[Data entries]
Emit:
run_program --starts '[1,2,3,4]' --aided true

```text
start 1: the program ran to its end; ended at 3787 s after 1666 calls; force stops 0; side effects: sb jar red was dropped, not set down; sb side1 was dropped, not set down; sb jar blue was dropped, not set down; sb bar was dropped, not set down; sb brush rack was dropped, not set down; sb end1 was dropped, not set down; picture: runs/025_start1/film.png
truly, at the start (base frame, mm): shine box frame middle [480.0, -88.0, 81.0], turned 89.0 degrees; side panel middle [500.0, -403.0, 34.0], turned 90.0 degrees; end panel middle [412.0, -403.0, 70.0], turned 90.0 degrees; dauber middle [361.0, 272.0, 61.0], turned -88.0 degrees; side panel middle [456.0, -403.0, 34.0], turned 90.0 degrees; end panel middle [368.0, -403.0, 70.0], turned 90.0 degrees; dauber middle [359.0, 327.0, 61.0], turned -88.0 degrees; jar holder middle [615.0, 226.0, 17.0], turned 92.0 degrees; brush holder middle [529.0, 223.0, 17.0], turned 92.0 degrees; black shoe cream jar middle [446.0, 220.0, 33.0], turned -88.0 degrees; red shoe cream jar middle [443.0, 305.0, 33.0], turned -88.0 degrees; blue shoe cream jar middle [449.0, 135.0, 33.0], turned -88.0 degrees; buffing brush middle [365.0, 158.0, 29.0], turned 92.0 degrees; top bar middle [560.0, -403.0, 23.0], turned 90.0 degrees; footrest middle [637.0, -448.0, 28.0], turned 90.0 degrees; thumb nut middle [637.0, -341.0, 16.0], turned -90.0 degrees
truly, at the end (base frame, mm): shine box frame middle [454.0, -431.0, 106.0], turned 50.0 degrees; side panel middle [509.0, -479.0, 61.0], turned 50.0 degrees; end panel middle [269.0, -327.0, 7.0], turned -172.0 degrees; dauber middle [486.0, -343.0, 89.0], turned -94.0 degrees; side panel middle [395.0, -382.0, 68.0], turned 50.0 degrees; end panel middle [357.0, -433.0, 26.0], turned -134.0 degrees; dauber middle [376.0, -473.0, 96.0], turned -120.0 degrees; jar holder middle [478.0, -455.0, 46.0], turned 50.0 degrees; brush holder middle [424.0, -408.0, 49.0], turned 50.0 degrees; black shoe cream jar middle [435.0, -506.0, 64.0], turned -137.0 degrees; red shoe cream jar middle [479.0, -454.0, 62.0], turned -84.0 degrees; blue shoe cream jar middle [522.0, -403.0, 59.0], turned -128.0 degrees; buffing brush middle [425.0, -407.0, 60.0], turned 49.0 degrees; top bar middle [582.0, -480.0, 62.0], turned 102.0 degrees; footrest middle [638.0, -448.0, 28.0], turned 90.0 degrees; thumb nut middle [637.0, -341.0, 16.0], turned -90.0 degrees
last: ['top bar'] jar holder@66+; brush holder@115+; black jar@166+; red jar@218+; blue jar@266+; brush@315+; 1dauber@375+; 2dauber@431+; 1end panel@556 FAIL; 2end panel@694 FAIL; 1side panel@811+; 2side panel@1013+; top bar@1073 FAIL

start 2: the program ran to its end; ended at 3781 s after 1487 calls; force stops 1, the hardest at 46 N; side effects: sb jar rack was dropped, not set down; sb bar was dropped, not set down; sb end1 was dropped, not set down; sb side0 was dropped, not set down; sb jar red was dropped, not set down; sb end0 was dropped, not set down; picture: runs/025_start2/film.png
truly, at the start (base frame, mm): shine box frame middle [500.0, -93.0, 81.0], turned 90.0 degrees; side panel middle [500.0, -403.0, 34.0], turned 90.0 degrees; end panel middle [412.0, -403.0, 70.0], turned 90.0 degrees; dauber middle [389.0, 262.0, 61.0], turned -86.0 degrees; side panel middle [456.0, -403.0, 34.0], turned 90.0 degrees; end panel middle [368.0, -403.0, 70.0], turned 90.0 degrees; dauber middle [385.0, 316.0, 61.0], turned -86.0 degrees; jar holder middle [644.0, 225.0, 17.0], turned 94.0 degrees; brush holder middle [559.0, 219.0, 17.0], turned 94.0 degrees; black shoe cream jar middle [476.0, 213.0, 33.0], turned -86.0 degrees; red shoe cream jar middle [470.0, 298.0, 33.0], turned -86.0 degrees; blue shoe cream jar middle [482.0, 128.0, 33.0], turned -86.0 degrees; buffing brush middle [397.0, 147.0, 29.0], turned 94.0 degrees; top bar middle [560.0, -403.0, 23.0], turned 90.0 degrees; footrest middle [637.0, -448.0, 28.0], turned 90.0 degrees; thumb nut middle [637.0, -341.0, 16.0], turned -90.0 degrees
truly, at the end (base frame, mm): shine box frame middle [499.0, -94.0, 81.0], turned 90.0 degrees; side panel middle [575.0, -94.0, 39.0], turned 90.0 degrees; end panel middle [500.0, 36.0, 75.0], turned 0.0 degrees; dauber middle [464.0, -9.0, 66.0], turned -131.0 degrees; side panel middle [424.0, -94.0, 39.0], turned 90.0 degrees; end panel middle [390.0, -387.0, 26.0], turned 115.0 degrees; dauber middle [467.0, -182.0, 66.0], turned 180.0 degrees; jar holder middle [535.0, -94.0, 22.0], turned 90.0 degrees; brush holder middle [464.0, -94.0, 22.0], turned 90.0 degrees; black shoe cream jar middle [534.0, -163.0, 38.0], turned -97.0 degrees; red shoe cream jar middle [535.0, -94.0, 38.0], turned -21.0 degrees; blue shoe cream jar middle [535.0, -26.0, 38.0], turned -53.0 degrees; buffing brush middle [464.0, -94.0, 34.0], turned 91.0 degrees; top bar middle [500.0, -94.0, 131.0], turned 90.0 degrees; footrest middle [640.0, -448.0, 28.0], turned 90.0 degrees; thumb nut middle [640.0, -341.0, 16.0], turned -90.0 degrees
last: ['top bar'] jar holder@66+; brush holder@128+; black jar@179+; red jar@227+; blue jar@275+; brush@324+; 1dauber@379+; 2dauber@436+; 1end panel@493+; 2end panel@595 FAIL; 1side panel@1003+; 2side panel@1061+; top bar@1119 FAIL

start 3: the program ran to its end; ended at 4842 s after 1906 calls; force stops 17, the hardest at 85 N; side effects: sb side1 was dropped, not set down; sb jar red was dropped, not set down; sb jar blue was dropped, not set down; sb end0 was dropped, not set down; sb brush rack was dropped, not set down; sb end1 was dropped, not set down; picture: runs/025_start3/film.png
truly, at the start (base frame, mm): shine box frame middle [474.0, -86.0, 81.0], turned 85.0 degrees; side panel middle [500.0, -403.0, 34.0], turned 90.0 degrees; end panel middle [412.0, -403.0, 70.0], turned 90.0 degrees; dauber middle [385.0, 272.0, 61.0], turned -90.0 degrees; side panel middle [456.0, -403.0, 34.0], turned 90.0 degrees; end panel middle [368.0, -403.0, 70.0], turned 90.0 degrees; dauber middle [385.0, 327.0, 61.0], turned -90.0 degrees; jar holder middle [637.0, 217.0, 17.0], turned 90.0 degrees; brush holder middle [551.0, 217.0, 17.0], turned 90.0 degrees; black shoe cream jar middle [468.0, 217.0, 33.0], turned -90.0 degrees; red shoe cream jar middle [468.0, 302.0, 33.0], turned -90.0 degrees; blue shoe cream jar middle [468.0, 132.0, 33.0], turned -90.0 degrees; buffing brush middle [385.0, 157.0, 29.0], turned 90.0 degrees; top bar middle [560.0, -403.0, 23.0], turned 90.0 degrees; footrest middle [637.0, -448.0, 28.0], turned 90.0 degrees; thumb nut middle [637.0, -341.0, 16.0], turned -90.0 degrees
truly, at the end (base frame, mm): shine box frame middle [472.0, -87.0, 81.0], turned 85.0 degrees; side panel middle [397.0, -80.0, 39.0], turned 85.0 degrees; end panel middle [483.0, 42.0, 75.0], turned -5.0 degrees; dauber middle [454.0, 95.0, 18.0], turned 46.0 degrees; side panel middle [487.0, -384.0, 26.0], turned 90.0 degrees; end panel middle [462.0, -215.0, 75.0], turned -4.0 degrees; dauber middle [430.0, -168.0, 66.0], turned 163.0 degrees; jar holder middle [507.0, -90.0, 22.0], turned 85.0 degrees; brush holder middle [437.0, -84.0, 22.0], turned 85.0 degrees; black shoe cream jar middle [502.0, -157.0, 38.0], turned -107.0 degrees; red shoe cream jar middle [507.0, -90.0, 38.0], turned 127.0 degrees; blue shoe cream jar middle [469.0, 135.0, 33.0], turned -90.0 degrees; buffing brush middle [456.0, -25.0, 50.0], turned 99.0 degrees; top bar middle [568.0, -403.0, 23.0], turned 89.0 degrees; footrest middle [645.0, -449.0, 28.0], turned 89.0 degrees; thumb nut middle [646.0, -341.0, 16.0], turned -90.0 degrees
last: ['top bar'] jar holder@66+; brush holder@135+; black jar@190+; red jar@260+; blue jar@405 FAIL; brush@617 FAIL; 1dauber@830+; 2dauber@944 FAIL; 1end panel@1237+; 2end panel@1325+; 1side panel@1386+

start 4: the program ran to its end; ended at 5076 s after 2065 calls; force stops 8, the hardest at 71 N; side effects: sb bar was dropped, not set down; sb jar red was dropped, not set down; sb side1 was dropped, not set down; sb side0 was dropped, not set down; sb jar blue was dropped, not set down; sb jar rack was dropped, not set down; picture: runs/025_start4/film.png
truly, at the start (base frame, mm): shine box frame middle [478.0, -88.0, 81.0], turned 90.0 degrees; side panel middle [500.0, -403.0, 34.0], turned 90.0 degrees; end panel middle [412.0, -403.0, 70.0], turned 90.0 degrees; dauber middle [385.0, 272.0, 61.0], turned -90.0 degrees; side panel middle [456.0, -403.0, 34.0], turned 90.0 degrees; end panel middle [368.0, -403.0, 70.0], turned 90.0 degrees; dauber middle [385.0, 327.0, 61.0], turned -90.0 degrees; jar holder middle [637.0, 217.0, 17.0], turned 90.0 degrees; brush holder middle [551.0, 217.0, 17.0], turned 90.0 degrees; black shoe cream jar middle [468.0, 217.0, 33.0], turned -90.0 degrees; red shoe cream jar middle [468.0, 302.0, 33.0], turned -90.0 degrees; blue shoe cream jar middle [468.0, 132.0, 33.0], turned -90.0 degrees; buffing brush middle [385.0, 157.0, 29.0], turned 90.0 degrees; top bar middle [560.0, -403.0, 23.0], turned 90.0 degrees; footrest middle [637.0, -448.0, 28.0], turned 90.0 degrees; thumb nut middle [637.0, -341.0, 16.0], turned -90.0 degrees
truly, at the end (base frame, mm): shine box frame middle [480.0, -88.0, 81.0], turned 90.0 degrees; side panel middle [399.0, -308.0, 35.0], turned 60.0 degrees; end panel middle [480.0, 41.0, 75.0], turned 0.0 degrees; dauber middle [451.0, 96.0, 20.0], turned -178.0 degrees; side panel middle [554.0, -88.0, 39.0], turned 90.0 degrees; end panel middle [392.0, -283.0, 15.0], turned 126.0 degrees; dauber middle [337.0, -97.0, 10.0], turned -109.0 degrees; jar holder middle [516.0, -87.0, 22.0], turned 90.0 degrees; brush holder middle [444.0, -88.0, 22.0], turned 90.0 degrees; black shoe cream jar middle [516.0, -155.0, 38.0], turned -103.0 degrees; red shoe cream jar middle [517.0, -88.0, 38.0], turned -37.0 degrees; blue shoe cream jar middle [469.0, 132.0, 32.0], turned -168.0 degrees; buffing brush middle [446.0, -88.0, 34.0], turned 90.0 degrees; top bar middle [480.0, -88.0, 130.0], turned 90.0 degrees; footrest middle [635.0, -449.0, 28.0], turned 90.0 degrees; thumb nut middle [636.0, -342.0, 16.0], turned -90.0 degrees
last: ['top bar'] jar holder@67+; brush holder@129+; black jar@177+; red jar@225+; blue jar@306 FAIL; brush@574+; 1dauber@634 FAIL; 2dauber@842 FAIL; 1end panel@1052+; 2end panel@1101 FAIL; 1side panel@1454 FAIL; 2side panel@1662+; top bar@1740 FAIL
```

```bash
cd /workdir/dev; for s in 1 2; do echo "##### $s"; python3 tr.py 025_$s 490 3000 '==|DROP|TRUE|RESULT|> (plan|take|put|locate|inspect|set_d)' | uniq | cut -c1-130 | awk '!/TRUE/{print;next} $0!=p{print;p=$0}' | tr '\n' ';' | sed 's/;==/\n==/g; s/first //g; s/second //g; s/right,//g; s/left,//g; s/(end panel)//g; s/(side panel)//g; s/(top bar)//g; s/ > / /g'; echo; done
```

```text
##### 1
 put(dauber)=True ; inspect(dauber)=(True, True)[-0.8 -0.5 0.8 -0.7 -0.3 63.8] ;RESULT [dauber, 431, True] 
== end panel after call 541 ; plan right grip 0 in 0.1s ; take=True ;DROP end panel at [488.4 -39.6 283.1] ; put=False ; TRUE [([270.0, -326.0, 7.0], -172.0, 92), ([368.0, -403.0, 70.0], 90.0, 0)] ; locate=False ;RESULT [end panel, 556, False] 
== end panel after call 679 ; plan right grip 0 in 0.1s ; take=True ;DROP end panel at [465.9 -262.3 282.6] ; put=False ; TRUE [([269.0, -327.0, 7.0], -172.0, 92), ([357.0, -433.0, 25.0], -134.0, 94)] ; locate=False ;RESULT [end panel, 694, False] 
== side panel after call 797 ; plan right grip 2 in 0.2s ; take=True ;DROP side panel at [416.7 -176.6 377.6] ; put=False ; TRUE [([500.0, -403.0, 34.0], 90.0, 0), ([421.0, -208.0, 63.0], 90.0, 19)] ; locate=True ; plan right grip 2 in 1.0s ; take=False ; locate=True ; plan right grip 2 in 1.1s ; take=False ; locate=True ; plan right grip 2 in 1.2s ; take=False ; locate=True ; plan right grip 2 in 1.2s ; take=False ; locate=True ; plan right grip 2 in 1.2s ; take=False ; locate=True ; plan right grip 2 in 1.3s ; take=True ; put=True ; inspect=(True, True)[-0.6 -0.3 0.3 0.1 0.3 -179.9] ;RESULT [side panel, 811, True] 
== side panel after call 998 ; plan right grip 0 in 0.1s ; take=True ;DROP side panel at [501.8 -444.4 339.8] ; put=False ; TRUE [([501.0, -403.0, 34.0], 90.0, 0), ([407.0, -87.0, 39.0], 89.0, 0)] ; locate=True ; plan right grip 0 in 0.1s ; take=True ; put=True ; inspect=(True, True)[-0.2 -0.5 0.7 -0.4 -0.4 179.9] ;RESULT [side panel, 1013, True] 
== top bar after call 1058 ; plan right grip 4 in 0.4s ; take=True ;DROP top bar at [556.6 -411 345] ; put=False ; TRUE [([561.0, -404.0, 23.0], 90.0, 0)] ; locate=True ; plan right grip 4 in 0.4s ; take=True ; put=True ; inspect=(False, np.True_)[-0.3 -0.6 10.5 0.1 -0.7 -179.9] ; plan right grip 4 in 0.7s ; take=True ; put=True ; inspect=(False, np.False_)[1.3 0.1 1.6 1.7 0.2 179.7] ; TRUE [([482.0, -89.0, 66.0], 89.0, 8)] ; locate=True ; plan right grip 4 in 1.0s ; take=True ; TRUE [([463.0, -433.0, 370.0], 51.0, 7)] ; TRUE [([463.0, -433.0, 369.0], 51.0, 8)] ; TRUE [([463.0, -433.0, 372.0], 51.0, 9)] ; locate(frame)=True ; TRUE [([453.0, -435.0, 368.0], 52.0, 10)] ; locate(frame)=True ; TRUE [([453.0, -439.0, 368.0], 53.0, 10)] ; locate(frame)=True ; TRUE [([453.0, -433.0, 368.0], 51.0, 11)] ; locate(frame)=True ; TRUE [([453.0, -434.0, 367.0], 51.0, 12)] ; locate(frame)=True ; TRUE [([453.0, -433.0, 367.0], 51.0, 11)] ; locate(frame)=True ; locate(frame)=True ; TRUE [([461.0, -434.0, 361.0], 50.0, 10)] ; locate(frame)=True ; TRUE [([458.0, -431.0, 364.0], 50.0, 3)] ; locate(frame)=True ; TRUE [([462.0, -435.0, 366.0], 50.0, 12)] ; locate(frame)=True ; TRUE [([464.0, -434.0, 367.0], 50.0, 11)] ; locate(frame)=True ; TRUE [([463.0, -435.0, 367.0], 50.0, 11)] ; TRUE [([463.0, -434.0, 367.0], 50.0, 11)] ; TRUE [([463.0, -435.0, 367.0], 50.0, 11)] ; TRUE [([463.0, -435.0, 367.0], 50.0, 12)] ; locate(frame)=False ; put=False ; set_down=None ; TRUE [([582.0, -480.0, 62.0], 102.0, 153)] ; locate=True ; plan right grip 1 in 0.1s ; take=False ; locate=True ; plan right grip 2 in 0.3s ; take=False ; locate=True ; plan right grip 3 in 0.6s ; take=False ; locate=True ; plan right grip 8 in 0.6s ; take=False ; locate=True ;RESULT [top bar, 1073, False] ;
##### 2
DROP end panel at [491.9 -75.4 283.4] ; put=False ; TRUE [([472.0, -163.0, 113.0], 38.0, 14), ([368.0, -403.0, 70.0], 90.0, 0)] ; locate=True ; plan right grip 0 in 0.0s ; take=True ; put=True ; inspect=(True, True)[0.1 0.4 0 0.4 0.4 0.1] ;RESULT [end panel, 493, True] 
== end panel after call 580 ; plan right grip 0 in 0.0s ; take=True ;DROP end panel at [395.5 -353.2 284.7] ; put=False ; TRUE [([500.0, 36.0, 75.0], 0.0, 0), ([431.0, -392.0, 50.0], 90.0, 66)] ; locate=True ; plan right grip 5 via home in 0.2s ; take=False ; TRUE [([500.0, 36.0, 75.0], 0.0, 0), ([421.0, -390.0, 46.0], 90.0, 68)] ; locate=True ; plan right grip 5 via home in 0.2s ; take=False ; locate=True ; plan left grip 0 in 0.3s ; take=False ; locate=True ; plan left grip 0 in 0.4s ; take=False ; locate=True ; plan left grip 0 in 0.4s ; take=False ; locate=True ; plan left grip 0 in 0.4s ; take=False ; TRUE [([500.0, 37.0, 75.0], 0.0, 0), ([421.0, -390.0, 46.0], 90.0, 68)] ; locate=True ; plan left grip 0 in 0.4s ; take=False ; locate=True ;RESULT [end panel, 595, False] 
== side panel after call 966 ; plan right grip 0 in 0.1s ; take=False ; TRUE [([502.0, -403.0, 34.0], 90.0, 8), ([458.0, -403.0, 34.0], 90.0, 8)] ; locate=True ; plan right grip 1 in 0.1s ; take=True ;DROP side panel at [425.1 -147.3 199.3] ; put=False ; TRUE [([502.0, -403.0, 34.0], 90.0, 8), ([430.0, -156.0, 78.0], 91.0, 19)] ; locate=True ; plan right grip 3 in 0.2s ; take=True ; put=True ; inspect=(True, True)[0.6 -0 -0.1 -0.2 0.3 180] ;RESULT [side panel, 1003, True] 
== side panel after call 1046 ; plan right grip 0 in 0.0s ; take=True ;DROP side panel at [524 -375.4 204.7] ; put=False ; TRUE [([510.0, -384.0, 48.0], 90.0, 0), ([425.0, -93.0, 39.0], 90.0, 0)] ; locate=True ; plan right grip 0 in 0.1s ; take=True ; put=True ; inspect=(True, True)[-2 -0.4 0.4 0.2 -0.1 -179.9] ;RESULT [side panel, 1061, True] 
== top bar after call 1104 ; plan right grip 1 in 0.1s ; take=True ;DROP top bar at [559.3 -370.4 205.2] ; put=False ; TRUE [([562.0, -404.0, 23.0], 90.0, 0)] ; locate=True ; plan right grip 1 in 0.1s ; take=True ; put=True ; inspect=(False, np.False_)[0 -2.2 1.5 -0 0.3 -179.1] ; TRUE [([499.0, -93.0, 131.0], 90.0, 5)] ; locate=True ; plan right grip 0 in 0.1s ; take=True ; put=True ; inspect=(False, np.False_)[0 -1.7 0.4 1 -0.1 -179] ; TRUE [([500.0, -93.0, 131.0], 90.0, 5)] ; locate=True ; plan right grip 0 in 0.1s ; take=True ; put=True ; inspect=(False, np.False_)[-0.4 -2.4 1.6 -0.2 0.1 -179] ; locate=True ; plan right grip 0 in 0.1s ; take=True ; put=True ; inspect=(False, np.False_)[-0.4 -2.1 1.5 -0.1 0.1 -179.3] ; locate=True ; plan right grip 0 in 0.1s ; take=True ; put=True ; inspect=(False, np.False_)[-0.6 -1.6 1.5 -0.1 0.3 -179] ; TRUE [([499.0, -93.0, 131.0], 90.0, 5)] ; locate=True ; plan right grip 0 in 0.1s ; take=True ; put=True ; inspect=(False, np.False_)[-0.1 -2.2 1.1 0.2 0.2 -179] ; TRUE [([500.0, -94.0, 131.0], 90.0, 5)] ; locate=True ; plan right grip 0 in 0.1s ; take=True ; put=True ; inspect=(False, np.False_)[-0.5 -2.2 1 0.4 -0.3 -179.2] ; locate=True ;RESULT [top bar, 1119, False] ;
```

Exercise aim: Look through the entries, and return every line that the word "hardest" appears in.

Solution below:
start 2: the program ran to its end; ended at 3781 s after 1487 calls; force stops 1, the hardest at 46 N; side effects: sb jar rack was dropped, not set down; sb bar was dropped, not set down; sb end1 was dropped, not set down; sb side0 was dropped, not set down; sb jar red was dropped, not set down; sb end0 was dropped, not set down; picture: runs/025_start2/film.png
start 3: the program ran to its end; ended at 4842 s after 1906 calls; force stops 17, the hardest at 85 N; side effects: sb side1 was dropped, not set down; sb jar red was dropped, not set down; sb jar blue was dropped, not set down; sb end0 was dropped, not set down; sb brush rack was dropped, not set down; sb end1 was dropped, not set down; picture: runs/025_start3/film.png
start 4: the program ran to its end; ended at 5076 s after 2065 calls; force stops 8, the hardest at 71 N; side effects: sb bar was dropped, not set down; sb jar red was dropped, not set down; sb side1 was dropped, not set down; sb side0 was dropped, not set down; sb jar blue was dropped, not set down; sb jar rack was dropped, not set down; picture: runs/025_start4/film.png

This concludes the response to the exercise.